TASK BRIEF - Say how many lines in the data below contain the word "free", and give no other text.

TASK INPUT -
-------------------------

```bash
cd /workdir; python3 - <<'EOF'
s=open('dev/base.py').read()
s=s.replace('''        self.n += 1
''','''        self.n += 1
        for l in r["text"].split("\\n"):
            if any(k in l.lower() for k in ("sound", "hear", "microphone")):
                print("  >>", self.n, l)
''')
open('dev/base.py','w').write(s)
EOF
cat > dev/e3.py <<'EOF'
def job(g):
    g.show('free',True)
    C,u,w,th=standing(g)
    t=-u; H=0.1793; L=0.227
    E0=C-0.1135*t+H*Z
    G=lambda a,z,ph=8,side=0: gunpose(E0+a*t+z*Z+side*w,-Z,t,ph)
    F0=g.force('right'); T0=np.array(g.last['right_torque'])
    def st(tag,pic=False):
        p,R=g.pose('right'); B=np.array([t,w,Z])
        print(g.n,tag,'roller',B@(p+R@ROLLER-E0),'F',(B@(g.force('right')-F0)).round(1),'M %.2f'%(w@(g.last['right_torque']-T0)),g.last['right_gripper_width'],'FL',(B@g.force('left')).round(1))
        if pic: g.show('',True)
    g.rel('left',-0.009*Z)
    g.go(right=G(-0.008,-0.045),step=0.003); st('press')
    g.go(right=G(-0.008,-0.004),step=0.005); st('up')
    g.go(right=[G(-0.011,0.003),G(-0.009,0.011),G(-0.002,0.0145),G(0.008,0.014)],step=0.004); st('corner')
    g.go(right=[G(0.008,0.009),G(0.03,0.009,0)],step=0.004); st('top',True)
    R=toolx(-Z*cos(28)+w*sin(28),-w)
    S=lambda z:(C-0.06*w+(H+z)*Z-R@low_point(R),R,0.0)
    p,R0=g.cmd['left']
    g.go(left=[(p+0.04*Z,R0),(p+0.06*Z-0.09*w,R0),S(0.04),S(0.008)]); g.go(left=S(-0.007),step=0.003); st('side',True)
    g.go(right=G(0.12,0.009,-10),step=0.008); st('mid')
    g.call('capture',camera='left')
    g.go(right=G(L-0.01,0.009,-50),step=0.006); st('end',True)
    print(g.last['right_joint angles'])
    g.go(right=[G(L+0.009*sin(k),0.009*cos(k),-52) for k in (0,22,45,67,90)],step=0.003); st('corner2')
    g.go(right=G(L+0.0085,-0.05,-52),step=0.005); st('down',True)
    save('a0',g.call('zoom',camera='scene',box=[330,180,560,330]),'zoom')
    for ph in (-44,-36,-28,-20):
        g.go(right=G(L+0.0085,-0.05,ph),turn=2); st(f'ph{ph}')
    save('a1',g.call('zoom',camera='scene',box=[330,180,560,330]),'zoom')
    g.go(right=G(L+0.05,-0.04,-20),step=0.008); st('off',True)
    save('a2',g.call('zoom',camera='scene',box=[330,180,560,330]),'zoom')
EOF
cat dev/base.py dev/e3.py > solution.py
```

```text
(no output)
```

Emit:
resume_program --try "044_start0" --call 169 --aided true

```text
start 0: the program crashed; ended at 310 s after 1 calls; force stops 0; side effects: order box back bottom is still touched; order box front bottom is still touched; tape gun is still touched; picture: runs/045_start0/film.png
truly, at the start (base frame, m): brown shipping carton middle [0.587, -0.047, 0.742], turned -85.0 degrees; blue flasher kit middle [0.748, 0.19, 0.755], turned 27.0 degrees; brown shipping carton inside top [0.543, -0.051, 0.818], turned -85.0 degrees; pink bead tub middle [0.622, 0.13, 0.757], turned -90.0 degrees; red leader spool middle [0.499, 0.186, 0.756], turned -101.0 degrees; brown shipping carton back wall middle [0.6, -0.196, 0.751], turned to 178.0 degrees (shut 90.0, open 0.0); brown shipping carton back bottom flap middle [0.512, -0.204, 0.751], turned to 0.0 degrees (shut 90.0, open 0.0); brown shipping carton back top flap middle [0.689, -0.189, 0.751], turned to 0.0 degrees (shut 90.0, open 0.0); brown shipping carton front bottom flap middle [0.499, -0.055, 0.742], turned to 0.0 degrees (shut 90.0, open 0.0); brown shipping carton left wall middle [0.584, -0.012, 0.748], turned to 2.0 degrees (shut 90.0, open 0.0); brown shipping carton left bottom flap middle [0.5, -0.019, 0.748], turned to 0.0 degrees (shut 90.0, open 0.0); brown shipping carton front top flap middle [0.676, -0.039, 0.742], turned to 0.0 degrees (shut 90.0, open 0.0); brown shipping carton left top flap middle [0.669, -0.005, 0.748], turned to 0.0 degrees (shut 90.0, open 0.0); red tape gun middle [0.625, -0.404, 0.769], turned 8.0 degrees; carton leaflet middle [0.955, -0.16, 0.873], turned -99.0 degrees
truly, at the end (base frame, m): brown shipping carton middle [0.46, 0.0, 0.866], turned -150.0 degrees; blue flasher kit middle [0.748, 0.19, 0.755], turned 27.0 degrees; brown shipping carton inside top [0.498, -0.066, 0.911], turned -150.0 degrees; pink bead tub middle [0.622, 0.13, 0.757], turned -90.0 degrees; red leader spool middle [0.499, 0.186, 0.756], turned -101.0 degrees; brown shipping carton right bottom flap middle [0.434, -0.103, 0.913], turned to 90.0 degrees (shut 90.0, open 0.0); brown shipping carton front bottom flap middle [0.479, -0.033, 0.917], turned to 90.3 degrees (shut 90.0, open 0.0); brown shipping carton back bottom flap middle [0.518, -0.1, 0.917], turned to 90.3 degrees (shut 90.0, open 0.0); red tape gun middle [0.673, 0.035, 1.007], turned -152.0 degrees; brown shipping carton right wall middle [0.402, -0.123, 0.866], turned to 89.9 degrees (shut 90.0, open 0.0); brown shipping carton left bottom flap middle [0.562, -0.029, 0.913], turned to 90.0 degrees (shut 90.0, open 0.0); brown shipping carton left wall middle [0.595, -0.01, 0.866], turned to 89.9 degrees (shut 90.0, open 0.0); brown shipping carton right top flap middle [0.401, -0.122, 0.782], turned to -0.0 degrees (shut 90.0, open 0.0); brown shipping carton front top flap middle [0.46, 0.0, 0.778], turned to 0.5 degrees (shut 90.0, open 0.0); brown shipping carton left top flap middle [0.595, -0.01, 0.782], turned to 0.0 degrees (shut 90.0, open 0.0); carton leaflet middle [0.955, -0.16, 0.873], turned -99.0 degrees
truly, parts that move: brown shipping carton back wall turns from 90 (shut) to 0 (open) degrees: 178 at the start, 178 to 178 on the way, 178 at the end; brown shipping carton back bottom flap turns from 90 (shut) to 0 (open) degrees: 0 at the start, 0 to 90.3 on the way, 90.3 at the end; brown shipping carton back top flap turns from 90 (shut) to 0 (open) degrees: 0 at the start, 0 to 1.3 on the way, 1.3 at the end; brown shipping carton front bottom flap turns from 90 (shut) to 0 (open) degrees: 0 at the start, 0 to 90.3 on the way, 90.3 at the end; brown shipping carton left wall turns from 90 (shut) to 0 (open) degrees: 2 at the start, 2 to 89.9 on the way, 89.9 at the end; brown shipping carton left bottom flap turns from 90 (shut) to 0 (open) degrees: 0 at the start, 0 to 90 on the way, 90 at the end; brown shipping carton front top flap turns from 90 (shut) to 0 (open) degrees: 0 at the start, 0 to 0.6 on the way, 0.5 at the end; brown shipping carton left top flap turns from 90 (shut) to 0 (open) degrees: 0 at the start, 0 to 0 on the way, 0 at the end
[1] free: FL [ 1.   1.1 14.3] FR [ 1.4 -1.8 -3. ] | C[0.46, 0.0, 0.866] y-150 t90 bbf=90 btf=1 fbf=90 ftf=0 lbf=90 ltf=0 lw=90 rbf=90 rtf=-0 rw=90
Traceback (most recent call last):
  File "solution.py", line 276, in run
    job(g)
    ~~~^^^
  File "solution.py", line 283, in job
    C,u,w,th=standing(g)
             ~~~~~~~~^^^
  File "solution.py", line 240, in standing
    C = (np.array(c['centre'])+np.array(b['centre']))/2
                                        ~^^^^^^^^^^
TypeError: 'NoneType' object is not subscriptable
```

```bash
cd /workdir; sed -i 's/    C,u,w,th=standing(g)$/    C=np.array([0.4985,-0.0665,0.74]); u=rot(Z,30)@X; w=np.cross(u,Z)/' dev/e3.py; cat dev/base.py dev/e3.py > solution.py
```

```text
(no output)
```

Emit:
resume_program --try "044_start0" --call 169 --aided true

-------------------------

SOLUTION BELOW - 2